IMI ウージー / IMI UZI 【短機関銃】 †
1951年、建国当初のイスラエルが不足気味な自動火器を補うべく開発した汎用短機関銃。
イスラエル軍のウージール・ゲイル中尉が設計、IMI社が生産を行っている。
当時の技術水準と砂漠での運用が考慮され、部品の多くをプレス加工とし、構造がシンプルなオープンボルト&ストレートブローバックで設計された。これによって高い生産性と整備性を確保し、容易に砂抜きも行えるようになっている。
グリップ付け根の左側面には、マニュアルセイフティを兼ねたセレクタースイッチを備え、トリガーのロックとセミ/フルの切り替えを行うことができる。加えて暴発対策としてグリップセイフティを備えることで、グリップを保持しない限りボルトやトリガーがロックされ、セレクターも切り換えることが出来ないようになっている。
グリップ内にマガジンを持ち、L字型ボルトでブリーチ(銃身尾)を包み込むようにして閉鎖するテレスコピック・ボルトを採用している。これらは、チェコのVz23などに見られるコンパクト化に有効なデザインである。コッキングハンドルは上部にあり、発砲時のボルト後退に連動しない独立式となっている。
当初は木製の固定ストックタイプのみだったが、後にオランダ空軍からの要望に応えて金属製の折りたたみストックタイプが登場し、現在ではこちらの方が一般的になった。
他にも短機関銃としては珍しく、着剣とライフルグレネードが使用可能だった。とはいえ、ライフルグレネードは威力の弱い拳銃弾で飛ばすのは射程に無理があり、実用的ではなかったらしい。一方、着剣ラグは後述のタクティカルライト用のマウントとして利用され、後述の小型モデルであるミニウージーとマイクロウージーにも引き継がれた。
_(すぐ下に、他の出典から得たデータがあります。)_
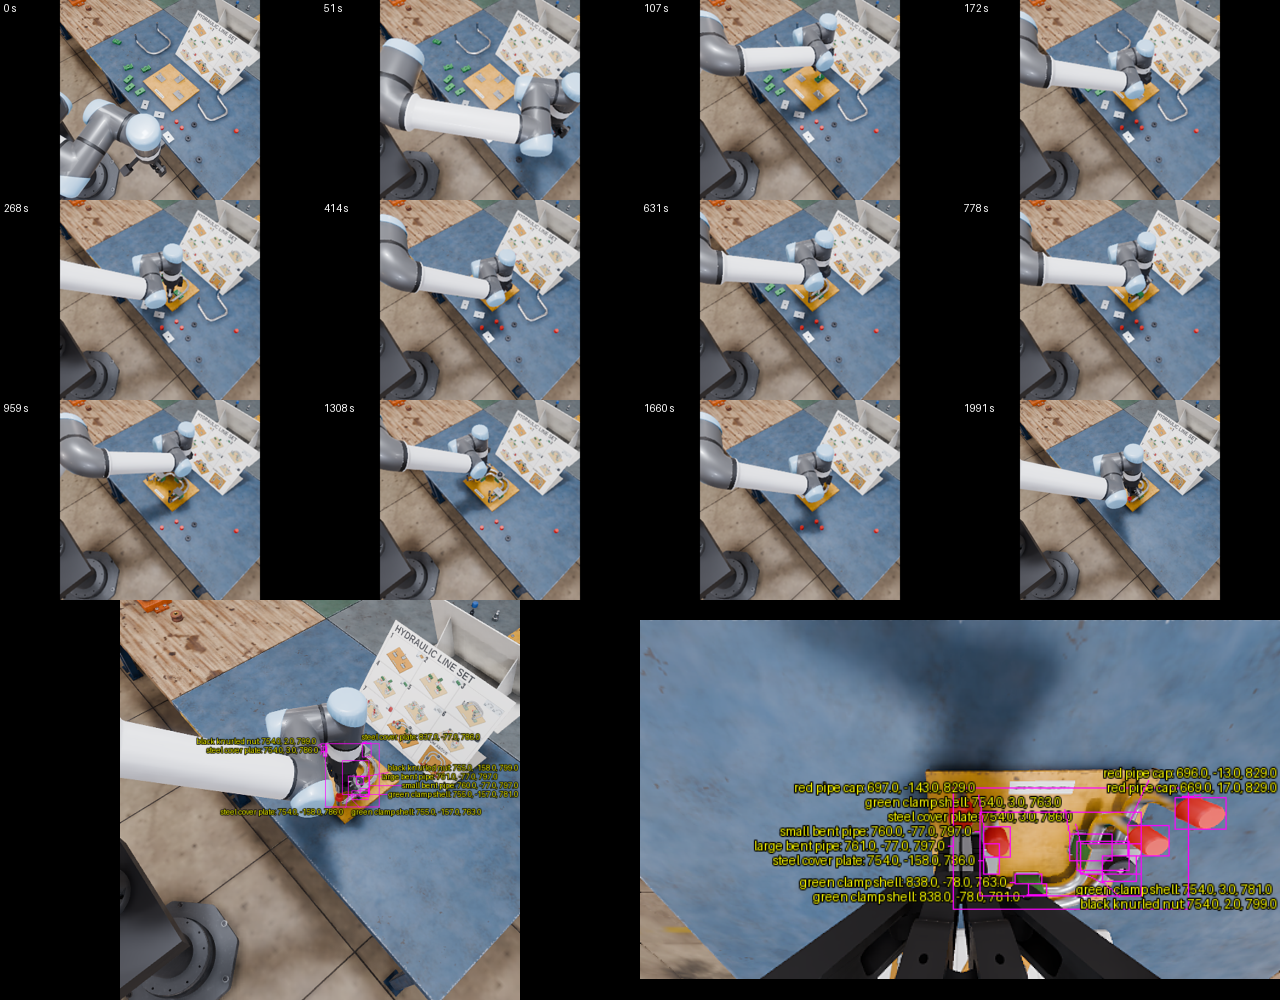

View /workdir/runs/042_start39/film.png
黎明期のイスラエルでは取り回しのいい軽量な武器として重用され、いずれもそれほど有効ではなかったものの、射程を伸ばすためのロングバレルや、専用のフォアグリップに電池を入れて拳銃風のトリガーで点灯する初期のタクティカルライトなども用意された。
その後も改良やバリエーションの充実を進め、イスラエルを代表する短機関銃として世界各国に輸出、またはライセンス生産されている。派生型やライセンス、コピー製品を含めればおよそ1000万挺以上が製造されたといわれている。なお、イスラエル本国では2004年1月から支給中止となった。
大口の採用例としてはドイツ連邦軍があり、初期の木製固定ストックモデルがMP2、金属製折畳ストックモデルがMP2A1の制式名が与えられている。
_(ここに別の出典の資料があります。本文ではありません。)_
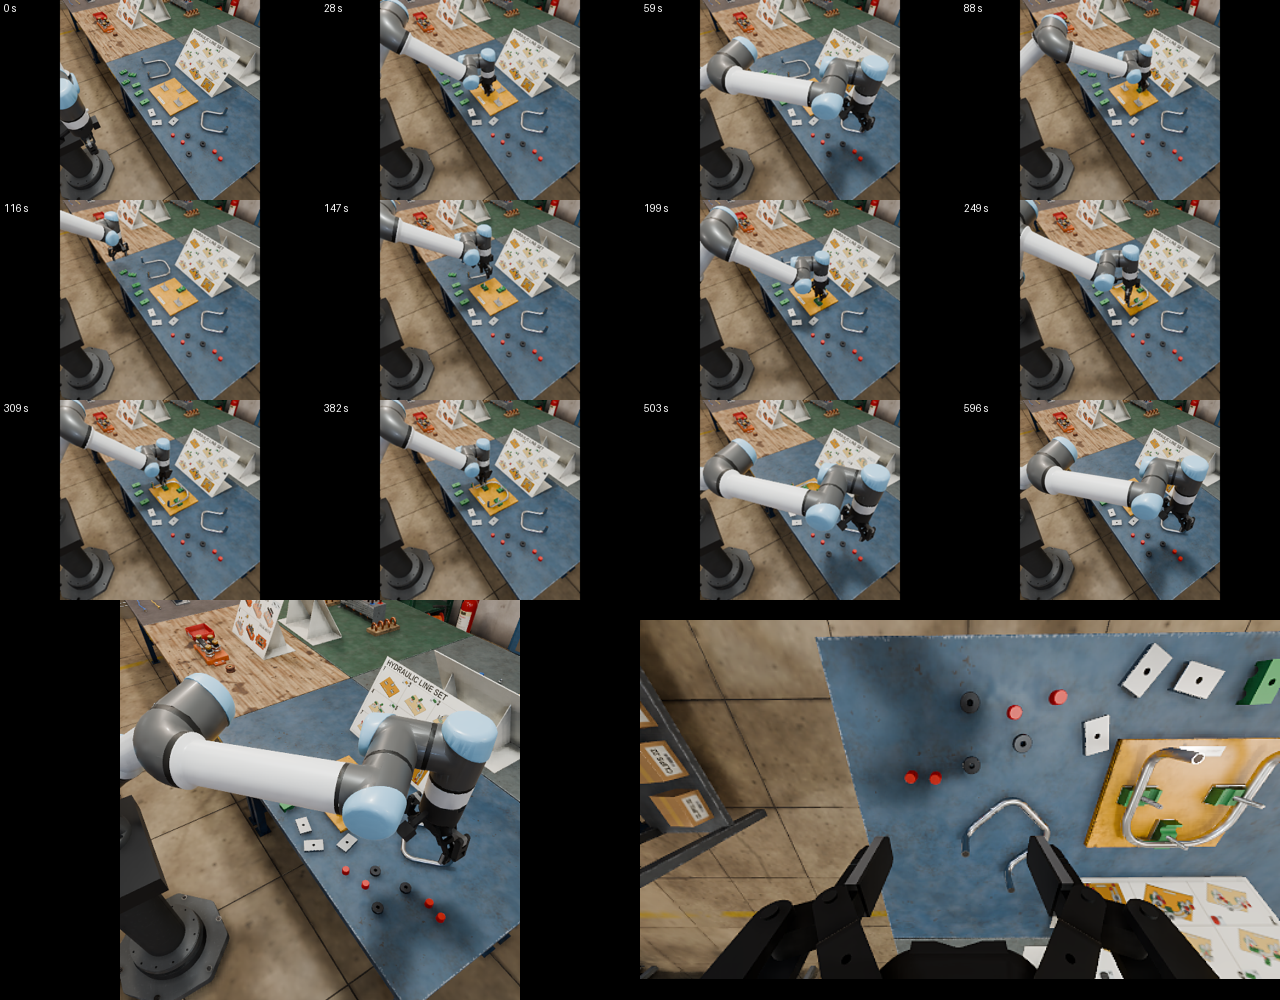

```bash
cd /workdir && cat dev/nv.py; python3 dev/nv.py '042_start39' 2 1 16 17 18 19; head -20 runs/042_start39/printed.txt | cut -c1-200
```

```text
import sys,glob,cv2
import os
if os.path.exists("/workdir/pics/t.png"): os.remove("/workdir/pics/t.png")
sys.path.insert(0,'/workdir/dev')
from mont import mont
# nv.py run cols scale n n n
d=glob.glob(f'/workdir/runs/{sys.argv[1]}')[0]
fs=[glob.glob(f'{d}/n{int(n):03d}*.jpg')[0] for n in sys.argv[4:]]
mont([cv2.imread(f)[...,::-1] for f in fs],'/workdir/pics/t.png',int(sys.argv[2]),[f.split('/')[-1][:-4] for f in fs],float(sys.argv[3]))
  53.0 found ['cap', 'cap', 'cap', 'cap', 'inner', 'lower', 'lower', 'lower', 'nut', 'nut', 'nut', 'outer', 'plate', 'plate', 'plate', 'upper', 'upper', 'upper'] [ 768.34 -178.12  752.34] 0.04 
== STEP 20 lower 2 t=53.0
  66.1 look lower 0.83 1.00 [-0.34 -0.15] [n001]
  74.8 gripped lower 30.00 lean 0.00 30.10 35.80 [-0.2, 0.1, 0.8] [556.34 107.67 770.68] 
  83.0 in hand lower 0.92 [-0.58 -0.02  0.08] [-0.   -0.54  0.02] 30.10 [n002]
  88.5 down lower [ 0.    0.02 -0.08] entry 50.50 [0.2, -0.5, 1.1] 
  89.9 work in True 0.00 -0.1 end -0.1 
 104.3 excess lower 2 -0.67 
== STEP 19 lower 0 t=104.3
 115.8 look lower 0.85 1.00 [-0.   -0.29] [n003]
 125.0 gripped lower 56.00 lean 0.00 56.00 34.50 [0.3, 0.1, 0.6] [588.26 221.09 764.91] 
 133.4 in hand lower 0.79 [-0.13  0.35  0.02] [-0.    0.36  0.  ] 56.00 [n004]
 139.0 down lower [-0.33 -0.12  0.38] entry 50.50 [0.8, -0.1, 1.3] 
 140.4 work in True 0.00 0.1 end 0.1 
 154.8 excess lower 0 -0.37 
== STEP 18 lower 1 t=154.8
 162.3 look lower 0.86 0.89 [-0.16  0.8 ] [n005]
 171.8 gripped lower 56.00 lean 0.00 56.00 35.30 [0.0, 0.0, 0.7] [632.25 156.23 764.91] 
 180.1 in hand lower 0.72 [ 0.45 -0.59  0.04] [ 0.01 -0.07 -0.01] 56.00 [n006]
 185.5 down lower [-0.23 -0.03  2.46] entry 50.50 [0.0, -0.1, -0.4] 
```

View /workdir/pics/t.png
またレーガン大統領暗殺未遂事件でシークレットサービスが装備していたことでも有名だが、スチール製で重く、オープンボルト式ゆえ高い命中精度を確保できないため、法執行機関の短機関銃としてはMP5が普及していった。
これを意識してか、現在のIWIのラインナップではクローズドボルトモデルも登場している。なお、旧来モデルもクロアチアやベルギーの法執行機関で現役である。
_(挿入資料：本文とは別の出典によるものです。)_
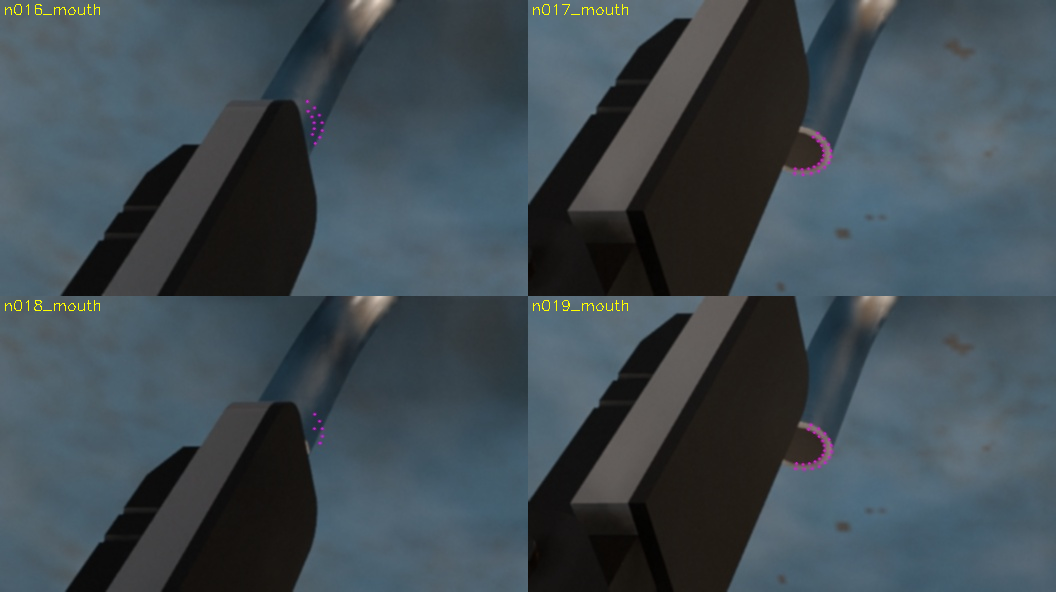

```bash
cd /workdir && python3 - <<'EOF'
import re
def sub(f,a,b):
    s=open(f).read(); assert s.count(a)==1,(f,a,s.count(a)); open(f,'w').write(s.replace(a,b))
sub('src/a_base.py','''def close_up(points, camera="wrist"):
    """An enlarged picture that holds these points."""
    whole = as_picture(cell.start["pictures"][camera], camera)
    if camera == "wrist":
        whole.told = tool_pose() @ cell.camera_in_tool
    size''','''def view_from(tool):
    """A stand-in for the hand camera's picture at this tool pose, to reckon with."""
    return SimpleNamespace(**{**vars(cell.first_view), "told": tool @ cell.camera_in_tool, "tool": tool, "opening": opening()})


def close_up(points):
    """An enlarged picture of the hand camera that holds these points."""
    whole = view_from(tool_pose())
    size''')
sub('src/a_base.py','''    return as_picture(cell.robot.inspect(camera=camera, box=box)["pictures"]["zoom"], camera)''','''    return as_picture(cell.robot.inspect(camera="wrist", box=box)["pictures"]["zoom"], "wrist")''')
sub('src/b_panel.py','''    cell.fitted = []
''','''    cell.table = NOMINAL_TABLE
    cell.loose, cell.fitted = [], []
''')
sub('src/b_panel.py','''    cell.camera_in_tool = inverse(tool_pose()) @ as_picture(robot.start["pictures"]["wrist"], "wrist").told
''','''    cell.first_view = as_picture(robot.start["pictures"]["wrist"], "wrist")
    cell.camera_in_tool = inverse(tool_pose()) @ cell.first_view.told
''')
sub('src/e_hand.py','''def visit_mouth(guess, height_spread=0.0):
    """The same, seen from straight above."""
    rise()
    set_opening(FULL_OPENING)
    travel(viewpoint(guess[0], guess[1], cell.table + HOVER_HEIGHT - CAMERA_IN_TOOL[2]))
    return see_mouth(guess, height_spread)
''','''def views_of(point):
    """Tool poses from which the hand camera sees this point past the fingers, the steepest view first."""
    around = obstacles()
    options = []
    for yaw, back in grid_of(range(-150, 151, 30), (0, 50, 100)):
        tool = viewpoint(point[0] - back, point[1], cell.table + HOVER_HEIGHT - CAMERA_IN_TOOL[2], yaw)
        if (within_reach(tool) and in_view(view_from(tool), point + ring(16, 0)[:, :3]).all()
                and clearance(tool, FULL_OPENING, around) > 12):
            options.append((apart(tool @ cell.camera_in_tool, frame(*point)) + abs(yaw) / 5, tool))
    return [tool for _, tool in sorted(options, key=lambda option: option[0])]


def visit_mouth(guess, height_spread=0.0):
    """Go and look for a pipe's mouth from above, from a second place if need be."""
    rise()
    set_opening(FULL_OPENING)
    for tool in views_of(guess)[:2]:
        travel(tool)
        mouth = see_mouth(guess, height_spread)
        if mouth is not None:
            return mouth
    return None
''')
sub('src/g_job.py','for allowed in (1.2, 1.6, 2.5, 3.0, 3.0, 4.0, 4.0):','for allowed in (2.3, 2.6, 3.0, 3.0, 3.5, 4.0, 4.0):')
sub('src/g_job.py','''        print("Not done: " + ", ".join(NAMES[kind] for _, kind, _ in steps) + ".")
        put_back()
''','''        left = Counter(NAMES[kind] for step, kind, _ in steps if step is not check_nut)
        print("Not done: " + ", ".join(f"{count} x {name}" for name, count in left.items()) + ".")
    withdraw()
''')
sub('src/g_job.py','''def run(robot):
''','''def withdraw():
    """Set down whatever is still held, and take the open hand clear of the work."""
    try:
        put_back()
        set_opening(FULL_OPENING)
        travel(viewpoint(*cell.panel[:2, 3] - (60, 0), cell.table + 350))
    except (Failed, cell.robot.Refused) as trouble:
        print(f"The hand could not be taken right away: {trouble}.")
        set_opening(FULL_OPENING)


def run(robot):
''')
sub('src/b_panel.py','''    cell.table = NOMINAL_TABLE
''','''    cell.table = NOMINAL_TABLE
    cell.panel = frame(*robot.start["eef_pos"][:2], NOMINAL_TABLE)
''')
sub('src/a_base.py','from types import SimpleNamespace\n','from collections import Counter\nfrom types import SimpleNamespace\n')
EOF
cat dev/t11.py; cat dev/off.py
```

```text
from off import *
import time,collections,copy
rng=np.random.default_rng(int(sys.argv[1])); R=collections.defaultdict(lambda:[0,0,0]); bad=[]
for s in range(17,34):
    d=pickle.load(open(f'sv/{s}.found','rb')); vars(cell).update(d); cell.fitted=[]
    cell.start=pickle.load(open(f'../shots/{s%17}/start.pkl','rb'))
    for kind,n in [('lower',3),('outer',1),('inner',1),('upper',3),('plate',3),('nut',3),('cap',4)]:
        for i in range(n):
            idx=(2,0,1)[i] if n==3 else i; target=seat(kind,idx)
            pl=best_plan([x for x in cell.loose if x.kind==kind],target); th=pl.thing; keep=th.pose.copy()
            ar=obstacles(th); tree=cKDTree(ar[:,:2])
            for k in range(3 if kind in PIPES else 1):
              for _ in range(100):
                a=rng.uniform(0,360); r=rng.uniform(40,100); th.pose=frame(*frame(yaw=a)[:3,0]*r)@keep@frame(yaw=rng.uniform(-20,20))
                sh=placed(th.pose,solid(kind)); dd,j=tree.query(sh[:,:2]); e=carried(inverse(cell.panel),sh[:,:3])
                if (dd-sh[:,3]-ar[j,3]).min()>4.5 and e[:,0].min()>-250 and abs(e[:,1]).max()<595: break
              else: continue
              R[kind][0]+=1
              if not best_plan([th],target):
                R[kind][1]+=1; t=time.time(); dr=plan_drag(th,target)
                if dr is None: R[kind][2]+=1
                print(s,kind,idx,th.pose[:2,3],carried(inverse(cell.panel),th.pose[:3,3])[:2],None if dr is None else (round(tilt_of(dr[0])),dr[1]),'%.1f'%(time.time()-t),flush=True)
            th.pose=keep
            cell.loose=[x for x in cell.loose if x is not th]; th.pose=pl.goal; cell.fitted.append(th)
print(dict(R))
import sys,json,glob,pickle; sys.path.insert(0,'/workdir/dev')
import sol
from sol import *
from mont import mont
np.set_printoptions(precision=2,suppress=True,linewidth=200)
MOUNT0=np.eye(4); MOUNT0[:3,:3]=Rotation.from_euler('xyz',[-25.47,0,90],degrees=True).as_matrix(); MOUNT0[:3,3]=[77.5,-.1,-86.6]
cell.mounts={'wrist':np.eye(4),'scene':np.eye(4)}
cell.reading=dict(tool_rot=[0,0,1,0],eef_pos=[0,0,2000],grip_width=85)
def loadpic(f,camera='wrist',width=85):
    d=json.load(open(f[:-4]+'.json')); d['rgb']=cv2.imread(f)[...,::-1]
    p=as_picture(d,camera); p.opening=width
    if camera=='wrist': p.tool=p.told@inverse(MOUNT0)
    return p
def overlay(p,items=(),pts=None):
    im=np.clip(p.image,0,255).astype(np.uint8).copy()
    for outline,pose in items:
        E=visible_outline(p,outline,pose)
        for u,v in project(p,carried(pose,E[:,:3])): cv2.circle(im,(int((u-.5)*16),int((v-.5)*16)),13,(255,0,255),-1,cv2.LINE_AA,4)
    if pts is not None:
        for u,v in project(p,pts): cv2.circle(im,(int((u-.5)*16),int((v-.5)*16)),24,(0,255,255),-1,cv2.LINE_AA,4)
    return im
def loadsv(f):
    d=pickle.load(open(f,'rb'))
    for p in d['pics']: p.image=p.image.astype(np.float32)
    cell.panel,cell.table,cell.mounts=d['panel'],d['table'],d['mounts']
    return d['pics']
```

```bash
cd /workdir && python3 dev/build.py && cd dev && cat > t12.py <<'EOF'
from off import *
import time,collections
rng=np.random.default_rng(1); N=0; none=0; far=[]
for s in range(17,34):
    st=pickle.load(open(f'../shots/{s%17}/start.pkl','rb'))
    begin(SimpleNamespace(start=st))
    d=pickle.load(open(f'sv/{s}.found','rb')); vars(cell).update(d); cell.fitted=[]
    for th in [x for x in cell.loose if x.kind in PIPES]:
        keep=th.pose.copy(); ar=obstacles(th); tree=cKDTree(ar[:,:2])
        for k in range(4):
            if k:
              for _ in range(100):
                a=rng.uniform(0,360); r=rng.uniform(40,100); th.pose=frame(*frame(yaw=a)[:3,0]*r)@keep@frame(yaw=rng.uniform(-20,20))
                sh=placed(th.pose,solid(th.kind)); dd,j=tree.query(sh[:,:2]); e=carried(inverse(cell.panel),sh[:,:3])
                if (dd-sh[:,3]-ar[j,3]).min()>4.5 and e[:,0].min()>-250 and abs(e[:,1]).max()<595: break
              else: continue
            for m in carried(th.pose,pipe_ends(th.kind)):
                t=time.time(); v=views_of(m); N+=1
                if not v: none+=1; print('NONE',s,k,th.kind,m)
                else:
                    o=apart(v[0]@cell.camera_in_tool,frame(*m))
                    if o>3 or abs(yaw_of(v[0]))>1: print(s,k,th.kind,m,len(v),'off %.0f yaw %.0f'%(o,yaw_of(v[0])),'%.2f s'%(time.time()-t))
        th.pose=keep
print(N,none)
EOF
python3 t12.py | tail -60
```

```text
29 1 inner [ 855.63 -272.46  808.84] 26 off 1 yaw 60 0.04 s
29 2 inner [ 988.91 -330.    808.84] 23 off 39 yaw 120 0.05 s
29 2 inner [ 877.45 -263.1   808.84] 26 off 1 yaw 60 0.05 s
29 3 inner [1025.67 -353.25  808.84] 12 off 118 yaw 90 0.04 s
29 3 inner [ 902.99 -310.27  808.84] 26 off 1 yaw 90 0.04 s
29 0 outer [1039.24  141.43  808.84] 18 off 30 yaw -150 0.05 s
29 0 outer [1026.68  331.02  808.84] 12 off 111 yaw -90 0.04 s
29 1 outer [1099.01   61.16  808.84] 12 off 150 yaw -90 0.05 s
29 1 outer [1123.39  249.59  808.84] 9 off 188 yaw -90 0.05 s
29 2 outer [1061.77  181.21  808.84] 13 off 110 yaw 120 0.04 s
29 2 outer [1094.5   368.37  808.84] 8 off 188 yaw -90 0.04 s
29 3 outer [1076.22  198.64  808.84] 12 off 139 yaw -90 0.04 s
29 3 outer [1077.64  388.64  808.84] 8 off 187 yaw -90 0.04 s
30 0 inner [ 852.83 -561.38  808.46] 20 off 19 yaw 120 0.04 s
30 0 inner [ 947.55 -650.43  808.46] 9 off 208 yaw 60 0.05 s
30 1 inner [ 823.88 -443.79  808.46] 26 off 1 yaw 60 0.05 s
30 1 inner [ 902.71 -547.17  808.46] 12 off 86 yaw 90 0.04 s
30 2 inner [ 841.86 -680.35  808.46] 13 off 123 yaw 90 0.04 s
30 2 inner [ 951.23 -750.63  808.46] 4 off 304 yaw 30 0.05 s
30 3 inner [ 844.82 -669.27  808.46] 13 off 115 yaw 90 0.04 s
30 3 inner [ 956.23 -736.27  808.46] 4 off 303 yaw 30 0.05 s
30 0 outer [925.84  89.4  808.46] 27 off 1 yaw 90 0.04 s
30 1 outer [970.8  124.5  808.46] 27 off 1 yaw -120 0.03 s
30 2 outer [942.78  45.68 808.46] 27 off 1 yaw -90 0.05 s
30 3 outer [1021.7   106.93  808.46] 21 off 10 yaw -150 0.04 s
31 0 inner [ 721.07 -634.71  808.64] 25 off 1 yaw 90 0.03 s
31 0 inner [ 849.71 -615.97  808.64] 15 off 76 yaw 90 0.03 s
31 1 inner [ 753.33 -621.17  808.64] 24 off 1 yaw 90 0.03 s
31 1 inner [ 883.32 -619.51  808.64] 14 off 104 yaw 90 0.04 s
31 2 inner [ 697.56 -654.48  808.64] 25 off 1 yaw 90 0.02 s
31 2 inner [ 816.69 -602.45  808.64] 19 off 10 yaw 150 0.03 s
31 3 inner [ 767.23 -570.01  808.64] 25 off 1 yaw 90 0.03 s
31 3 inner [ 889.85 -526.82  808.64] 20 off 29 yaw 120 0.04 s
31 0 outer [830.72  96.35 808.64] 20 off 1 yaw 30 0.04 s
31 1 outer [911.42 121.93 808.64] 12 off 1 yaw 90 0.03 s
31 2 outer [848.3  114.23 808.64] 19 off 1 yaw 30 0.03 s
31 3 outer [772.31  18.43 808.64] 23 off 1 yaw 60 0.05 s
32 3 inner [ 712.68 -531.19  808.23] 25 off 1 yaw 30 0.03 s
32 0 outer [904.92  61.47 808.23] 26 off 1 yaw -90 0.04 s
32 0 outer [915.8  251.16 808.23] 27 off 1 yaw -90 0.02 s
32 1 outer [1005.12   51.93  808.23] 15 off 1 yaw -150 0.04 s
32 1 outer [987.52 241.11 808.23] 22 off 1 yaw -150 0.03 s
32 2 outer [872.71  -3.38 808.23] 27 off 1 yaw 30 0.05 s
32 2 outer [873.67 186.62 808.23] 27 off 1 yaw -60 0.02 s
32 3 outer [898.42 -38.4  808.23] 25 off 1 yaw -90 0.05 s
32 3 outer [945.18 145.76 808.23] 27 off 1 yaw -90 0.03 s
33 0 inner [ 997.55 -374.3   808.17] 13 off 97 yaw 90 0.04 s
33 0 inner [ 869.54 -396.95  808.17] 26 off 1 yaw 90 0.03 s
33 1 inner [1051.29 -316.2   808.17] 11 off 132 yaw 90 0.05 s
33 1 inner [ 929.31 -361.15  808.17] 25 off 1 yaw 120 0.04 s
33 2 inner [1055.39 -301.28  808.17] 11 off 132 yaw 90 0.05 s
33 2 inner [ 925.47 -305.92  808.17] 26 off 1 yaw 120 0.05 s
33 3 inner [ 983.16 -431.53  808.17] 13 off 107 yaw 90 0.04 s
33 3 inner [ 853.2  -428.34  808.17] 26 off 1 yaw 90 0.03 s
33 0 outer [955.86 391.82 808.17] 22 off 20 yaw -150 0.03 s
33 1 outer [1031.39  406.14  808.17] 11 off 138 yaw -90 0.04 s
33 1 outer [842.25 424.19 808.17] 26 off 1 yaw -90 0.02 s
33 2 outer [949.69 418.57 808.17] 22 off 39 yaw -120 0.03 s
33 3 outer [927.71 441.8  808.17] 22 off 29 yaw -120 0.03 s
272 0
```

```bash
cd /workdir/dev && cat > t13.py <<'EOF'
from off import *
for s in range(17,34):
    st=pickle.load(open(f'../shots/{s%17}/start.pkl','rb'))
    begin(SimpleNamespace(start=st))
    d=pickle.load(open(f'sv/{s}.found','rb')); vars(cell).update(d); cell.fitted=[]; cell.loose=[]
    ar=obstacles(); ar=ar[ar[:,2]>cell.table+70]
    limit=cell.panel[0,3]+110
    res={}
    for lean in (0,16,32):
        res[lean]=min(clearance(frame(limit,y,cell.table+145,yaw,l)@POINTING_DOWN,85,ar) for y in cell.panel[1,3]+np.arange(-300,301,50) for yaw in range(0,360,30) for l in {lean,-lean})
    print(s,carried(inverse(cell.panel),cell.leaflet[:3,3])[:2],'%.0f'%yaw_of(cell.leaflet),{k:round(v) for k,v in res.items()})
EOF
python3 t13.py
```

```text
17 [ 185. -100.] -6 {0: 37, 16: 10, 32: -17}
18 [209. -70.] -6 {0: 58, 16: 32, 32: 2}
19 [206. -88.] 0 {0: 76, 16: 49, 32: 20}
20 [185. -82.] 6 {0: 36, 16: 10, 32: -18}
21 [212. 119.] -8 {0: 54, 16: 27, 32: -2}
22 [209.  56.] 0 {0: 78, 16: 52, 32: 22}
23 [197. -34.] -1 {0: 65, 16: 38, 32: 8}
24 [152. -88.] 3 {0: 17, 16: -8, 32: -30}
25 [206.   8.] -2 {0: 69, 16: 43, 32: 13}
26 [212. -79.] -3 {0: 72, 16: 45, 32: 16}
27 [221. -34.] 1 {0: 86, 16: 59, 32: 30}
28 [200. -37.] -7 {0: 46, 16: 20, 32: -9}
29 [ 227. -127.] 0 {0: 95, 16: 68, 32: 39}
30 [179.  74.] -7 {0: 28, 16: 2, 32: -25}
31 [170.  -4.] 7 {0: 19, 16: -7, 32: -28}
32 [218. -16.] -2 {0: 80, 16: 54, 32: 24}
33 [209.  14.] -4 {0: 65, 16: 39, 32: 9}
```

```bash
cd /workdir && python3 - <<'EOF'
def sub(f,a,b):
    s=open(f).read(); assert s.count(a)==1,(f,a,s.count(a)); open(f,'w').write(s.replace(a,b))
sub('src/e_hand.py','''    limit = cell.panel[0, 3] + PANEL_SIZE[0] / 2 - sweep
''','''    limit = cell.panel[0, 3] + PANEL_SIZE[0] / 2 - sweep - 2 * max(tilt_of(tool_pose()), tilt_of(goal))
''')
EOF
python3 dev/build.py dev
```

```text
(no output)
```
他に珍しいモデルとしては、アメリカの民間向けに製造された「ウージーカービン」がある。
このモデルは「ライフル」としてアメリカ国内の規制をクリアするため、フルオート機能を省略し、長いエクステンションバレルを装備している。
通常のウージーと同じ長さの「ダミーバレル」も付属しており、これに交換すれば「格好だけは」短機関銃タイプにして楽しむこともできる。
直系の派生型として、小型化したミニウージーと、更に小型化したマイクロウージーがある。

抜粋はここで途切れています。